Suspension is the term given to the system of springs, dampers and linkages that connect the body of the vehicle (the chassis) to the wheels. For a road car, the suspension is an optimisation of the vehicle’s handling and ride comfort for the driver. For a race car, it is maximising the handling and acceleration. The suspension design must be light weight, cost effective and must provide suitable handling characteristics for the Class 1 Formula student event. The task for the suspension team is to design a suitable suspension system incorporating previous teams’ designs to optimise the car.

After initial research, iterations of the kinematic design were carried out, with kinematic and dynamic analysis working hand-in-hand. Once this was set, using steady state hand calculations for the forces, the components were designed and analysed using FEA. The designs have been finalised and are ready for manufacture.

The main performance factors of the suspension system are;

1.     Roll centre location has to be along the central axis of the vehicle and as close to the centre of gravity height as possible, to reduce jacking and body roll.

2.     A balance of Anti-Features; Anti-dive on the front for improved stability, Anti-squat on the rear for improved acceleration. Values should not be equal to 0 or 100%.

3.     The optimum camber for the tyre used is -3° to 0°. The camber should be adjustable by +/-2°.

4.     Adjustable Toe at the front and rear. +/-2° of adjustability. Initial settings, Front Toe equal to 0-3° Toe out

5.     The driveshaft should be perpendicular to the vehicle’s centre plane.

6.     The rim size will be 13” as market research shows this is the optimum size. Two sets of tyres for wet and dry conditions

7.     The kingpin offset ideally is zero, packaging does not allow this. The offset should be as small as possible. Average is 5-7°.

8.     Front caster should range from 0-3° for self-centring torque.

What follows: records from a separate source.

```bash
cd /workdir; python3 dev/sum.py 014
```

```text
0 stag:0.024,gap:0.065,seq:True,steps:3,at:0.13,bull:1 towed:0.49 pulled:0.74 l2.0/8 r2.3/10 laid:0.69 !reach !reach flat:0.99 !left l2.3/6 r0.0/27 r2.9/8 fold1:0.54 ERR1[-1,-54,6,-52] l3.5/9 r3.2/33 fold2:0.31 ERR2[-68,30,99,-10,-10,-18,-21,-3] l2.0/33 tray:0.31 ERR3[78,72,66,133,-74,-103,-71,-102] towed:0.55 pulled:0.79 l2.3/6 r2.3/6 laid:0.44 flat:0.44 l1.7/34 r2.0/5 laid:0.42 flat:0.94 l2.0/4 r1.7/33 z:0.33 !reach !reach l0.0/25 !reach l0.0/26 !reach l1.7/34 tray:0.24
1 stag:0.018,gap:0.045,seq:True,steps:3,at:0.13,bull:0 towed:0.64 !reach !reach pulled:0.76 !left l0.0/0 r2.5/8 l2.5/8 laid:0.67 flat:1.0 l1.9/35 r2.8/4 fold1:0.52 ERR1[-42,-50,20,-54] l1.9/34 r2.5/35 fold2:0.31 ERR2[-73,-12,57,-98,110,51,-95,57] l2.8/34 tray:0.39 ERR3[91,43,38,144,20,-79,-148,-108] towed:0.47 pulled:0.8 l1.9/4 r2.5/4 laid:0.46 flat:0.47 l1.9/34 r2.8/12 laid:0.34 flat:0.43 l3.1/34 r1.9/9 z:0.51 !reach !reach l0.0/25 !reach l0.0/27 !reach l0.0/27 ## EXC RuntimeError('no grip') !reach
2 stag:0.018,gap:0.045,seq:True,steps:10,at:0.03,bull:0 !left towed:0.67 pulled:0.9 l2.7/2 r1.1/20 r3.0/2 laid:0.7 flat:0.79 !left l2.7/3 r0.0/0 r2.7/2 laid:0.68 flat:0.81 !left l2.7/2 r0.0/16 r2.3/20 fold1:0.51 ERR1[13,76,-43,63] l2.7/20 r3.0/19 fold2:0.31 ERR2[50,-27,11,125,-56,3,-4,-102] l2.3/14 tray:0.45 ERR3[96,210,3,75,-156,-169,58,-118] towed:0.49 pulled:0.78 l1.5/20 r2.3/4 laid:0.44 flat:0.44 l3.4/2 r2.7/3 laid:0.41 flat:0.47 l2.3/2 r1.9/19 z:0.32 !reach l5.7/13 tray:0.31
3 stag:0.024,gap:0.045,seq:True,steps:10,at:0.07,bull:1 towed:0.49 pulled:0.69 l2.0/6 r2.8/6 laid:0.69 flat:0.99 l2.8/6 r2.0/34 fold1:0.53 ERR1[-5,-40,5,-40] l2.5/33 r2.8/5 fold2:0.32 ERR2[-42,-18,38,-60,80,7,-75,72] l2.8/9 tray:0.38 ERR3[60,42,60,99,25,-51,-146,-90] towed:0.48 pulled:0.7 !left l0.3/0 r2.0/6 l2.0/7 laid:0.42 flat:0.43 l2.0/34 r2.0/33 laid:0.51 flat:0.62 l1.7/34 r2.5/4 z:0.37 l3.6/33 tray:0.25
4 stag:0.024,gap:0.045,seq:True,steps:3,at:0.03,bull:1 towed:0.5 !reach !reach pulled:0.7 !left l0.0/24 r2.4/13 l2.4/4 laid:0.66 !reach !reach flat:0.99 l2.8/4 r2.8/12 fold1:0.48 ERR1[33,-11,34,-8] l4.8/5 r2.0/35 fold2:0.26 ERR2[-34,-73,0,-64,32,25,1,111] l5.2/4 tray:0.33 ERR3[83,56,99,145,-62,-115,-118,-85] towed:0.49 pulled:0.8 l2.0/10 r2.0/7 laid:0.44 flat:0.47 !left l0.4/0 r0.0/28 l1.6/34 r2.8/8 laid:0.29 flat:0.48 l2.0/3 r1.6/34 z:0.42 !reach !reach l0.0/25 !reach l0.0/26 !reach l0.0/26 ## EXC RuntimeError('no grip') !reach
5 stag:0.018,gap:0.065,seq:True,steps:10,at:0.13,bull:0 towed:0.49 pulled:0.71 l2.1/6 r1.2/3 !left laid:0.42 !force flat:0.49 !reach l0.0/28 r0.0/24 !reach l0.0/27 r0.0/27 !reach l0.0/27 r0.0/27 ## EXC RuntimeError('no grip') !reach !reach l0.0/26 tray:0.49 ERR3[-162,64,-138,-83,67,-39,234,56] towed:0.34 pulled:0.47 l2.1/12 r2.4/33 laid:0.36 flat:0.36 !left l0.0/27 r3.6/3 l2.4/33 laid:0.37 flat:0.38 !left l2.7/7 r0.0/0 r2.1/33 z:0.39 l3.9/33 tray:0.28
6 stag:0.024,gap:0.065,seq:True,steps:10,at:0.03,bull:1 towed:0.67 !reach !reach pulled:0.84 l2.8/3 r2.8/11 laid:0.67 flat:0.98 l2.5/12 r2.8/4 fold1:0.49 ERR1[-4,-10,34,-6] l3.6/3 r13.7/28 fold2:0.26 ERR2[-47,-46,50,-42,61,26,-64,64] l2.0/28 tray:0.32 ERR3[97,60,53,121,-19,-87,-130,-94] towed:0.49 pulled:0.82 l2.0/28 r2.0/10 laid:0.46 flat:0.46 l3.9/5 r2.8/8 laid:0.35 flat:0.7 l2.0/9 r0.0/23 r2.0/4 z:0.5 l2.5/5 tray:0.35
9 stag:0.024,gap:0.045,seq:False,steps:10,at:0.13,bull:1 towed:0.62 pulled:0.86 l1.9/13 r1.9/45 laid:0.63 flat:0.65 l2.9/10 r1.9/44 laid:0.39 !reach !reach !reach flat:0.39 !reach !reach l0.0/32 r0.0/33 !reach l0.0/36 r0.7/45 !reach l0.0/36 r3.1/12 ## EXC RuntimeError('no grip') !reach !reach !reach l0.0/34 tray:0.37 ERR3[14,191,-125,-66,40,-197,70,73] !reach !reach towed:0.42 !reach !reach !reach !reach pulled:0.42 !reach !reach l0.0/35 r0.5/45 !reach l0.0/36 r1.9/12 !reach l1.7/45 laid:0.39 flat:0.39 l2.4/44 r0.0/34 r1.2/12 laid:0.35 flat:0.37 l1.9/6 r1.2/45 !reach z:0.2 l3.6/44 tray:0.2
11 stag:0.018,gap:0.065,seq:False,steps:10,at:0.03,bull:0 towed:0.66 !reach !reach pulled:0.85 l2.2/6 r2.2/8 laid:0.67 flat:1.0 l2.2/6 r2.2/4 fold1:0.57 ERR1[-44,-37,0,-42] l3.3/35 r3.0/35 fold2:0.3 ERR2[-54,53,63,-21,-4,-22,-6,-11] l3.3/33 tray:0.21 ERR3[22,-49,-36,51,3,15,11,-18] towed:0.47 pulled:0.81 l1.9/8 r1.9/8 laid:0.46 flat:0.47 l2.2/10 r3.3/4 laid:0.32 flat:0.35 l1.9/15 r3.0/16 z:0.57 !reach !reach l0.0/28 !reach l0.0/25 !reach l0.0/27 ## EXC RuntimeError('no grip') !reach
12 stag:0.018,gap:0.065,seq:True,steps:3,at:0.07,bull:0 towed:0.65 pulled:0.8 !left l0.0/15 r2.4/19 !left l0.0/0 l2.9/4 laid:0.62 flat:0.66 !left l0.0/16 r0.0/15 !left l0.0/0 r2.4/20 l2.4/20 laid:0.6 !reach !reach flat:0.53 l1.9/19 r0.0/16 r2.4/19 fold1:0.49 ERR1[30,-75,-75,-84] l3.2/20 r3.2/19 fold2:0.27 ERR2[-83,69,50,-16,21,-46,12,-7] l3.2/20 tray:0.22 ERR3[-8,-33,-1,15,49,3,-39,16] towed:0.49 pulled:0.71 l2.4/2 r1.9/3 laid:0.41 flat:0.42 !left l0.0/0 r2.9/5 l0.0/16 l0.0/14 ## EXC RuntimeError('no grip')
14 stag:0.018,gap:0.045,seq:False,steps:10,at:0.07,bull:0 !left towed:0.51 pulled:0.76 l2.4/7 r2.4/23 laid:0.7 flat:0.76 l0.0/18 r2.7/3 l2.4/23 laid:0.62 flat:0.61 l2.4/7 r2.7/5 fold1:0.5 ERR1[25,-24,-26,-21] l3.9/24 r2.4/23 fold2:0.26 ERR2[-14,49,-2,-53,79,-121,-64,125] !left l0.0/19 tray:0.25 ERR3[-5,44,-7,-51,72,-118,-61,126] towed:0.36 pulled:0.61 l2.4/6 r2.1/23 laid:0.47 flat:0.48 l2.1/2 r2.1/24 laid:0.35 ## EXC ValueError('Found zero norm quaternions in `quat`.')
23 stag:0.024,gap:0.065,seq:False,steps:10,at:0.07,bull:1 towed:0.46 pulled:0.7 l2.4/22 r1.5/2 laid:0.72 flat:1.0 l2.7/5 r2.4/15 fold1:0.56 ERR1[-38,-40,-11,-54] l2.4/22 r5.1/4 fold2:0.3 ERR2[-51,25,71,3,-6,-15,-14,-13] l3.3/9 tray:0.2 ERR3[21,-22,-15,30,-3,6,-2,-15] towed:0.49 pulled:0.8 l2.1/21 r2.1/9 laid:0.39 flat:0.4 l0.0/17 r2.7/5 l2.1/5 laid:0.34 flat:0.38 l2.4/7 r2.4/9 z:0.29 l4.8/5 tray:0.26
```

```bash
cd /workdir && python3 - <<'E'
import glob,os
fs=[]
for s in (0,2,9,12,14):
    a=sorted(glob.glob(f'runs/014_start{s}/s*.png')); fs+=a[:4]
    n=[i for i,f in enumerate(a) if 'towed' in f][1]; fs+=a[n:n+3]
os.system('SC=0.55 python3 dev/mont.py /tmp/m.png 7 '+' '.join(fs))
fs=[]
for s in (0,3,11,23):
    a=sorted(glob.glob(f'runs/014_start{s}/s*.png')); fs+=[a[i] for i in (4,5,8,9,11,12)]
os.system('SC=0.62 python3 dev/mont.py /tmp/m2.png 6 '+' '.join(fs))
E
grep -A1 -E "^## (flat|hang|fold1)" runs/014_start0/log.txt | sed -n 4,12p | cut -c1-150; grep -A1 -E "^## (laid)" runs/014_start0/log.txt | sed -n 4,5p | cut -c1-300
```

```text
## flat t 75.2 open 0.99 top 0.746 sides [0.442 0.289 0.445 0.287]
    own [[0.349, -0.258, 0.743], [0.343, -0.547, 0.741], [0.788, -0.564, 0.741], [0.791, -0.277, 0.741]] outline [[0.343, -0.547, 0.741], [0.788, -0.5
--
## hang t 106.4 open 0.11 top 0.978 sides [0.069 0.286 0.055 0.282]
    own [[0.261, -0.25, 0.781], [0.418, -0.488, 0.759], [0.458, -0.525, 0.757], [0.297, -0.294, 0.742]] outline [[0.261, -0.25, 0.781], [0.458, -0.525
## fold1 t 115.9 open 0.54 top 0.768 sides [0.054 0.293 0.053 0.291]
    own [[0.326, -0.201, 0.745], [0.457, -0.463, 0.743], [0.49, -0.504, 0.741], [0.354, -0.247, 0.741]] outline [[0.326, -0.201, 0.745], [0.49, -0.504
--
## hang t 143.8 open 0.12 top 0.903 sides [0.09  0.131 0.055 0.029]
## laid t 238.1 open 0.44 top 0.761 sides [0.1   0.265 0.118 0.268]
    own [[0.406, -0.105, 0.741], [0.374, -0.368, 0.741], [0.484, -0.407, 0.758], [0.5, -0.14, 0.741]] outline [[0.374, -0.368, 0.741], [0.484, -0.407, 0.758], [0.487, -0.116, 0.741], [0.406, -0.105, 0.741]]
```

9.     Spring should be as stiff as possible but allowing for the specified travel requirements

10.  Ride height as low as possible to minimise lateral load transfer. Must not ‘bottom out’.

11.  Roll stiffness is increased by spring and anti-roll bar stiffness. The distribution of stiffness front:rear is dependent on driver preference. If the roll stiffness is too stiff the inside rear wheel will be prone to lift.

12.  The best damper settings will control the body motion to keep the car fairly level but allow the suspension to follow the surface.

13.  Minimum wheelbase – 1525mm

14.  Smaller Track must be no less that 75% of the larger track

15.  Low frontal area

16.  Shorter wheelbase decreases the turning radius of the vehicle

17.  Low un-sprung mass

The proposed budget for the suspension team is £3380, with large savings coming from sponsorship and machining the components in-house at the University. If these were outsourced the price would increase dramatically. Budget restrictions will always be in place and this was no different with the team and University aiming for a cost of no more than £16,000.

The final design was developed alongside the chassis team, to ensure a perfect fit. This was achieved through a cohesive design process. The geometric model was analysed through the kinematic analysis and then the dynamic analysis. The components were designed and analysed using the calculations. This design process is cyclic and had to also work alongside the chassis team to ensure assembly will be feasible.